Jeremy Malies on Jura: The hotel, distillery, library

Photo credit: geograph.co.uk/Wikipedia
The first hamlet north out of Craighouse is Knockrome whose wonderfully named Lowlandman’s Bay curls round on itself so that it’s almost enclosed. There are a surprising number of palm trees here, and the tropical feel is reinforced by red hot poker plants, also known as torch lilies. They taper from Kodak yellow to rock candy red, could almost be imagined as a torture instrument and seem to ooze heat. I make for a red telephone box surrounded by harebell and helleborine that serves as a library for the island. Even at a distance, the books reveal themselves to be mostly pulp fiction. Will there be anything by Orwell, about him, or of possible interest to his shade?
A “BBC Active Talk” Spanish course complete with cassette tapes (would anybody be able to play them now?) is the first thing I pick up. In Homage to Catalonia, Orwell belittles his ability with the language, saying that he would stitch together pidgin sentences from a Hugo’s dictionary when asking his sergeant to demonstrate use of a machine gun. My bet is that he was proficient and would also have fared well with Catalan which is even closer to French and Latin. The books are not just low-brow, they are largely junk as though there has been some genteel fly-tipping. The best of them include Andrew Marr’s The Making of Modern Britain which has an index. I read Marr’s summation: “Orwell was a strange fish, but he was right about the big things, and his assertion that the workers of Britain were more likely to carry on dreaming of horses coming in at twenty to one, and moan over their tea, than revolt was proved spot on.” This sounds like the pastimes provided for the proles in Nineteen Eighty-Four.
Focused on our man, my teetotal companion Wensleydale (“Wens” from now on) drives the Merc straight past the barn-like structures that make up the Lussa Gin distillery at Ardlussa. Why is gin so sexy these days? I’m a reformed alcoholic, with gin having done much of the damage. All true alcoholics will tell you that once addiction kicks in, anything from Dom Pérignon to White Lightning cider is simply fuel. The Lussa Gin website details many awards, so you have to reckon that the products are better than the woeful Victory Gin that Winston swills (often to relieve pain) in the novel. It’s news from the settlement here that makes for the most unpleasant and revealing entry in Orwell’s diaries. “June 12, 1947. Five rats (2 young ones, 2 enormous) caught in the byre during about the last fortnight … I hear that recently two children at Ardlussa were bitten by rats (in the face, as usual.)”

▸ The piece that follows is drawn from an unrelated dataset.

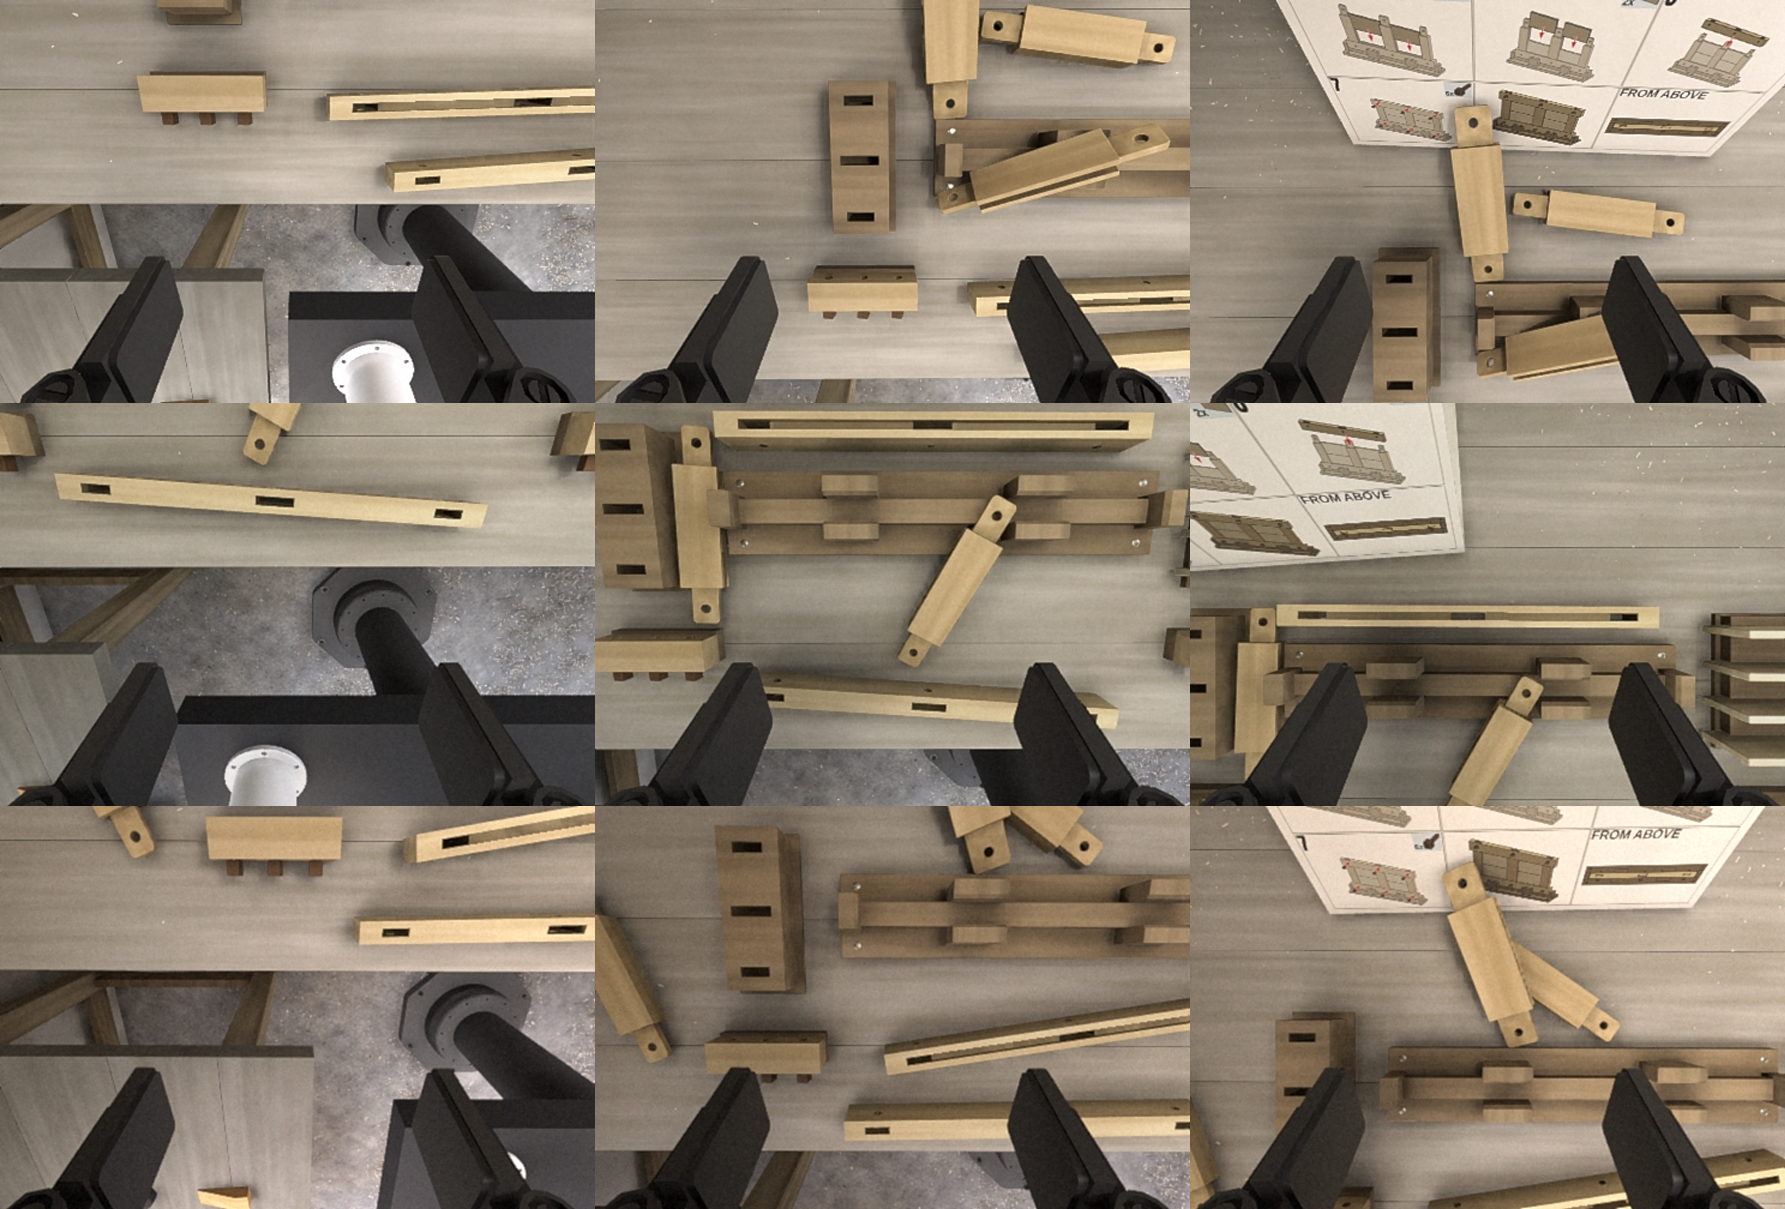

The route gives us a view of Ardlussa House, a baronial-style stalking lodge owned by the Fletcher family who were Orwell’s landlords. The terrain has opened up a little now into broad sweeps with russet tones. As a resident of the lodge, you can stalk deer and fish the Lussa river. You don’t get to keep the venison which is sent to London restaurants, but you can keep the head. Another time perhaps; it would be a tough item to bring through Gatwick with my EasyJet hand luggage. I think this and the Jura Hotel are the only hotels on the island unless you are playing golf at Ardfin.
It’s a mandatory four-mile walk each way to Barnhill, the previously abandoned farmhouse that Orwell rented in 1946 from Margaret Fletcher. She was the husband of Robin Fletcher who had been a housemaster and classics teacher at Eton in the 1930s. The BBC had the sense to do an “Arena” series on Orwell sufficiently early (1983) to record first-hand recollections, and the programmes are on YouTube. Margaret speaks to camera about the writer’s gaunt appearance and what she took to be sadness at being a recent widower. Robin Fletcher spent the war as a prisoner of the Japanese in Burma, mastered his captors’ language within six weeks, and showed courage both on the railway and at Changi Prison. Burma and Eton links must have made for conversation between the men.